Arrivée à son terme depuis 25 mars dernier, la transition est prolongée de plus belle pour deux ans via un décret pris par le président Assimi Goita. Cette décision ne fait pas l’unanimité au sein de la population car certains estiment qu’il est temps de céder le pouvoir au civil.
Le président de la transition le colonel Assimi Goita a officiellement annoncé la prolongation de la transition à travers un décret le lundi 6 juin 2022. Cette décision intervient après un nouvel échec des pourparlers avec la CEDEAO. L’institution sous régionale n’est pas restée silencieuse suite à cette décision qu’elle qualifie d’ « unilatérale » et qui a été prise pendant que les discussions sont en cours pour parvenir à un accord qui permettra au Mali de sortir de son isolement.
En effet, la population malienne a une fois encore été déçue après ce énième sommet de la CEDEAO. Elle voyait déjà une éventuelle levée des sanctions mais grande fut la surprise quand la décision de reprendre les discussions le mois prochain fut annoncée avec comme conséquence la poursuite de l’embargo et les sanctions contre le pays.
Depuis l’embargo imposé par la CEDEAO le 9 janvier, la situation économique du pays a pris un sacré coup. De ce fait, la population malienne avait énormément misé sur ce sommet pour enfin voir le bout du tunnel. C’est dans ce contexte que la prolongation de la transition a été divulguée créant davantage de tension avec la CEDEAO. En prenant cette décision, les autorités de la transition veulent montrer l’attachement de tout le peuple à leur cause. Mais on ne voit que le sommet de l’iceberg car cela ne fait pas l’unanimité. Plusieurs personnes pensent qu’il s’agit d’une confiscation de pouvoir par les militaires.
Interrogé sur la question, un ingénieur en informatique qui préfère garder l’anonymat affiche sa crainte pour la démocratie malienne. « Tout ce sacrifice des martyrs n’a plus de sens. Mon pays a carrément basculé dans un régime totalitaire où celui qui détient les armes peut aisément détrôner un président démocratiquement élu.

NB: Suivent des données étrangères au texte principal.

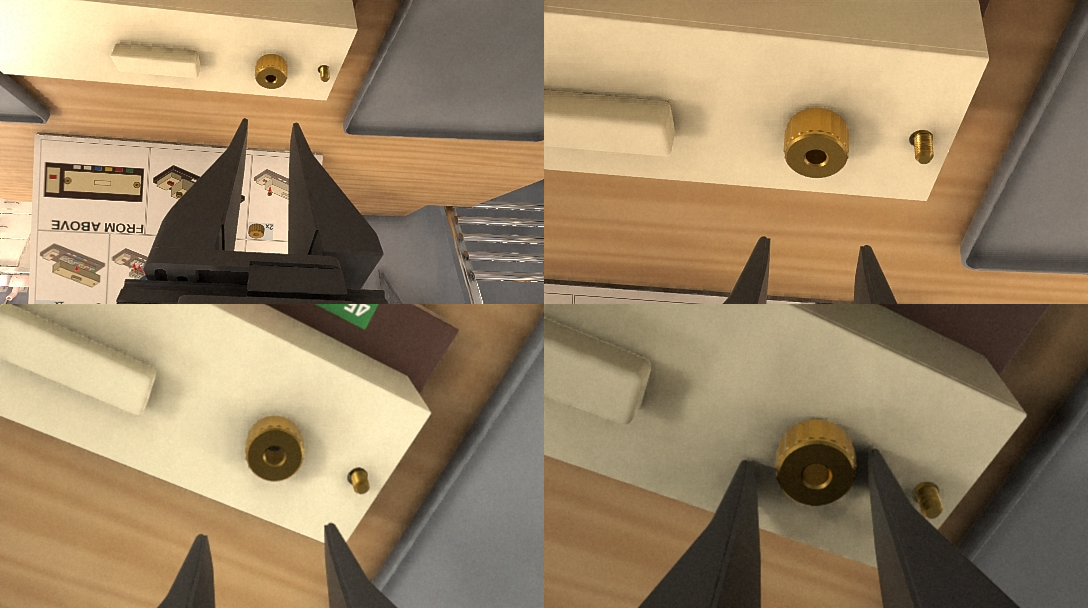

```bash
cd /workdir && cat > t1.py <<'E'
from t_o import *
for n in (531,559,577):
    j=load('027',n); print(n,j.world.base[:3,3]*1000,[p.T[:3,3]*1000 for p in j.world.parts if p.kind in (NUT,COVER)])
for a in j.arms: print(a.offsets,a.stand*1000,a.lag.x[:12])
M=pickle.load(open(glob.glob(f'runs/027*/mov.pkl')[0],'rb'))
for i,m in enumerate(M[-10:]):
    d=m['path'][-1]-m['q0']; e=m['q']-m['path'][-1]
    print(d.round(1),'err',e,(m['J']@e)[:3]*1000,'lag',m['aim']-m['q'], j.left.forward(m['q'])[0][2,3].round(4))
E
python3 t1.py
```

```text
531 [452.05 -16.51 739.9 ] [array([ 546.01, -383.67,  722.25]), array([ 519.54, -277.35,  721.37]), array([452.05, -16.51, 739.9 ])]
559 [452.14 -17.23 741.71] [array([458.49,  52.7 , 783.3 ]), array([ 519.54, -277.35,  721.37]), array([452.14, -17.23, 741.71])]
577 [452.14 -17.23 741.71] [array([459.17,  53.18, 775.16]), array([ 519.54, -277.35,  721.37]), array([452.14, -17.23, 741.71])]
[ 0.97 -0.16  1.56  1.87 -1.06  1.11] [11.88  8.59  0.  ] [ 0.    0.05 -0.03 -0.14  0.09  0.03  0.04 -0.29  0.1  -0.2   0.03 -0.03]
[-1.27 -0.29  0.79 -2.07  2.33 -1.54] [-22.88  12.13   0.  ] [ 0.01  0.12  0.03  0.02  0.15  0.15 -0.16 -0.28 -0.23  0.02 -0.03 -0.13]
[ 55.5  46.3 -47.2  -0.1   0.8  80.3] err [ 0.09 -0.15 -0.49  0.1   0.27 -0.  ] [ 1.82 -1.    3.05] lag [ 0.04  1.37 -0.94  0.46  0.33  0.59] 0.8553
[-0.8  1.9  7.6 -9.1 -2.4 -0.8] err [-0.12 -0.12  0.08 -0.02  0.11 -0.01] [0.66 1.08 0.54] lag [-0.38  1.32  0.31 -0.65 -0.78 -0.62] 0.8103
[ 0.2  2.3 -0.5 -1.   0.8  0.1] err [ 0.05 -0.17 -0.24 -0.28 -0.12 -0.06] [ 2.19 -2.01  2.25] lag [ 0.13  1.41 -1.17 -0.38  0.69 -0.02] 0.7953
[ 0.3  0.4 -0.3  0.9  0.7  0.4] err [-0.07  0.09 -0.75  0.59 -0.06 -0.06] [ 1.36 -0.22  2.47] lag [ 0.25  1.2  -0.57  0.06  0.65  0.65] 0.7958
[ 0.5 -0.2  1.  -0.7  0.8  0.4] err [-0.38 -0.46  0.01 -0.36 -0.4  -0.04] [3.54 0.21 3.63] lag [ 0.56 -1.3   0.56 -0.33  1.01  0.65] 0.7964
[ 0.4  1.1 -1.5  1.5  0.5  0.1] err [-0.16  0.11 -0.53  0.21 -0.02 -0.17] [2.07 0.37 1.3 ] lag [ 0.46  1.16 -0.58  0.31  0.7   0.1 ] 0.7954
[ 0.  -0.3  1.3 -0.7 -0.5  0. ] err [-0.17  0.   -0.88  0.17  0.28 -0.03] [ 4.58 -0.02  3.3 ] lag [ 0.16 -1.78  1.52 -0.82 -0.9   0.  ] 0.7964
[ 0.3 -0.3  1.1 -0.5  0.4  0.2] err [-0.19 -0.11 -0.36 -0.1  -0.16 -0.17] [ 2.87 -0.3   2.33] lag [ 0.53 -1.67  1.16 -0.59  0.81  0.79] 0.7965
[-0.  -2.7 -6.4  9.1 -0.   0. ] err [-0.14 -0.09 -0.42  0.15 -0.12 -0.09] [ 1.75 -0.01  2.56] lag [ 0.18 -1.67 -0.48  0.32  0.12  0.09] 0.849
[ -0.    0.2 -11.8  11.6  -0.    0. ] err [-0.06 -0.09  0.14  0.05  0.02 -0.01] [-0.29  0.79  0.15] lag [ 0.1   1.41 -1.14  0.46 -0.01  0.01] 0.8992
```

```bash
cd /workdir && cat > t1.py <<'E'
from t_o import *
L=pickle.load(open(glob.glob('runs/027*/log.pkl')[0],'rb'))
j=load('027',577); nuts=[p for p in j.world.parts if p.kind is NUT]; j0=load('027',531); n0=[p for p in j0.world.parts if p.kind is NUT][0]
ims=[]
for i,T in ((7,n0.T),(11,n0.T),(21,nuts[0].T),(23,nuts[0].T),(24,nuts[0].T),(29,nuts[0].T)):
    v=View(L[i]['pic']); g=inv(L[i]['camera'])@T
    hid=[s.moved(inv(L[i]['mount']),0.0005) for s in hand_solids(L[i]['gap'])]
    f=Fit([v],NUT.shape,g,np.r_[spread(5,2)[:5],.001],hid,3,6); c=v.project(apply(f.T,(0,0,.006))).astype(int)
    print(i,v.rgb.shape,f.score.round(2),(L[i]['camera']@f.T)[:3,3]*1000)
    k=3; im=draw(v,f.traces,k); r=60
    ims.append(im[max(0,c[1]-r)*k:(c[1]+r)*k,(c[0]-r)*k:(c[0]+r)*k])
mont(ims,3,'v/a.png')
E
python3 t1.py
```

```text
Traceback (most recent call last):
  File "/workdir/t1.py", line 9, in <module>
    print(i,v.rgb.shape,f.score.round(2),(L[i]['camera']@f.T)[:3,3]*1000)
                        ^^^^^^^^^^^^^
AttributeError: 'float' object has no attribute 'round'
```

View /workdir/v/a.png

Avec cette multitude de coup d’Etat que nous avons connus, je pense que la démocratie malienne a été enterrée depuis belle lurette. Les hommes en armes ne veulent plus faire ce à quoi ils sont destinés c’est-à-dire protéger les populations et leurs bien. C’est bien dommage de continuer ainsi, il est plus que temps que cette transition prenne fin », peste-t-il.
Même rengaine de la part de BS. « Dans ce pays, les militaires sont devenus accros au pouvoir. Rien de plus normal que le colonel ajoute encore deux ans d’exercices à son pouvoir. Lorsqu’on est entouré de garde du corps avec un salaire qui se compte en millions de francs CFA, sans oublier les tapis rouges, c’est normal que ne veille pas lâcher d’un pouce cette responsabilité. En sa qualité de membre des forces spéciales, je ne vois pas ce qu’il fait dans un palais présidentiel. Sa place se trouve sur les théâtres des opérations, mais hélas », regrette-t-il.
Par contre, c’est le soulagement chez d’autres pour lesquels cette annonce est historique et salvatrice pour le Mali. Souleymane Sangha, habitant de Mopti laisse exploser sa joie. Selon lui, les militaires doivent rester au pouvoir jusqu’à ce que le Mali soit entièrement libéré des groupes terroristes. « Depuis l’arrivée de Assimi Goïta au pouvoir, l’armée malienne a été dotée d’un souffle nouveau. Les conquêtes sont fulgurantes et la sécurité revient peu à peu. Si on poursuit dans cette dynamique, le Mali entier sera libéré en moins de deux ans. De ce fait, les deux ans sont largement justifiés. D’ailleurs, il doit même rester encore pendant un quinquennat. La région de Mopti connaît une certaine accalmie et tout cela grâce aux efforts consentis par notre président », témoigne-il.
Les avis divergent ainsi sur cette question de prolongation de la transition. Quant à la classe politique malienne, elle n’a pas encore émis de communiqué. Les seules personnes qui critiquent le pouvoir sont tous en exil car pour qui connaît la situation politique du Mali, formuler des critiques contre le pouvoir équivaut à une arrestation.